Reklama

Dzienniki szkolne walają się na wolnym powietrzu

Dzienniki uczniowskie Międzyszkolnego Ośrodka Sportowego w Białymstoku z danymi osobowymi uczniów, nauczycieli i rodziców znaleziono na wolnym powietrzu. To na pewno nie jest dla nich odpowiednie miejsce. Dzienniki powinny być w szkole i powinny być zabezpieczone. Tymczasem ich fragmenty można znaleźć w plenerze. Walają się jak na wysypisku.

Wygląda to na uczniowski psikus. Kilka szkolnych dzienników, w tym dokumenty z listą obecności, karty uczestnictwa w zajęciach, leżą sobie gdzieś w bliżej nieustalonym miejscu, ale za to na świeżym powietrzu. Z pewnością nie jest to miejsce, w którym powinny się znajdować takie dokumenty. Ze zdjęć zamieszczonych w internecie widać, że w dokumentach znajdują się dane osobowe uczniów, nauczycieli i rodziców.

Niestety, te dzienniki oraz pozostała dokumentacja należy do Międzyszkolnego Ośrodka Sportowego w Białymstoku. Dane można odczytać ze zdjęć, jakie zamieścił w internecie jeden z warszawskich dziennikarzy. Twierdzi, że ma zdjęcia jeszcze innych dokumentów, które podobnie jak zamieszczone na jego profilu społecznościowym, także walają się gdzieś na łące, na mokrej trawie lub na śmietniku.

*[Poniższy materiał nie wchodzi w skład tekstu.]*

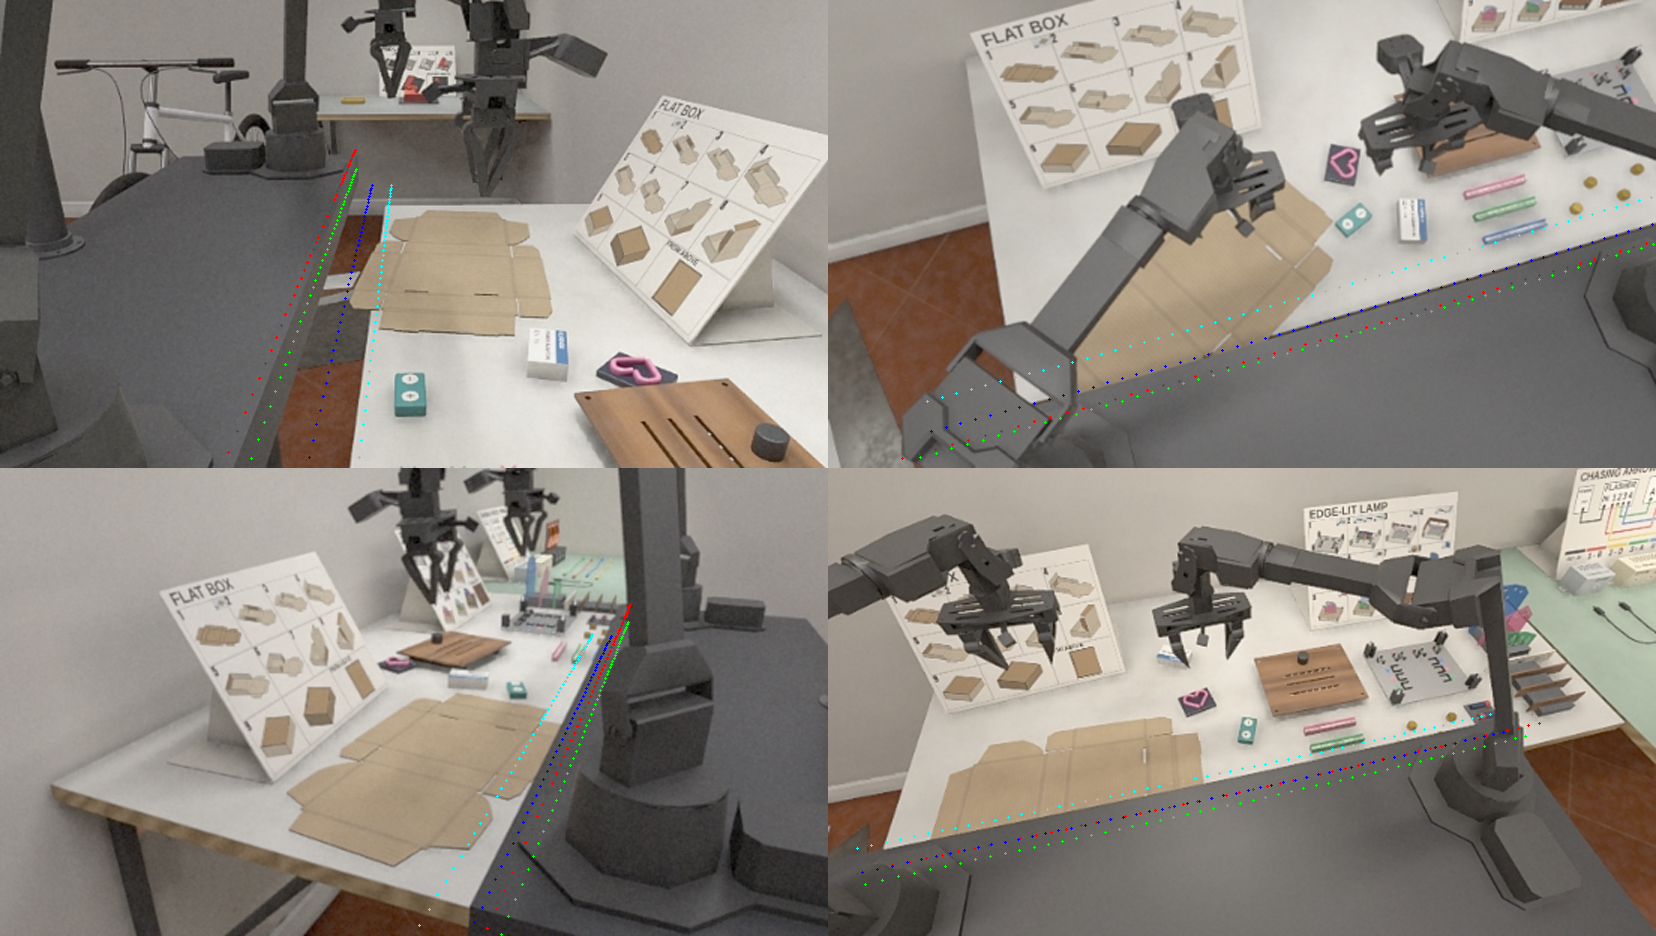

Takie oto fotki wpadły w moje ręce podczas ostatniej wizyty w Białymstoku. Jest tego więcej, w tym dokumenty z danymi osobowymi. Sugeruję Dzień Dobry Białystok zainteresowanie się sprawą. Z chęcią przekaże komplet zdjęć” – zamieścił wpis z dołączonymi dwoma zdjęciami.

Możliwe, że byśmy przeoczyli ten dziennikarski wpis i zamieszczone przez niego zdjęcia, ale dzięki funkcji tagowania, nie umknęło to naszej uwadze. Jako, że jeszcze wczoraj otrzymaliśmy informacje o tym znalezisku, to zwróciliśmy się już do policji z pytaniem, czy ktokolwiek z Międzyszkolnego Ośrodka Sportowego składał zawiadomienie o zaginięciu ważnych dokumentów. Aktualnie czekamy na odpowiedź w tej sprawie. Próbowaliśmy także wczoraj jeszcze skontaktować się z dyrekcją placówki, ale telefon milczał. Zapewne było już po godzinach pracy sekretariatu, więc spróbujemy ustalić dziś, czy szkoła ma świadomość, że należąca niegdyś do niej dokumentacja jest smagana przez wiatr i deszcz.

Niezależnie od tego czy szkoła zgłosiła zaginięcie dzienników oraz innej dokumentacji, czy nie, może mieć poważny problem. Zgodnie z przepisami prawa dane zapisane w szkolnych dziennikach podlegają ochronie danych osobowych. Tego rodzaju dokumentacja powinna być zabezpieczona przed osobami trzecimi i na pewno nie powinna opuszczać murów szkolnych. A już na pewno nie powinna walać się na świeżym powietrzu, jak to widać na zdjęciach.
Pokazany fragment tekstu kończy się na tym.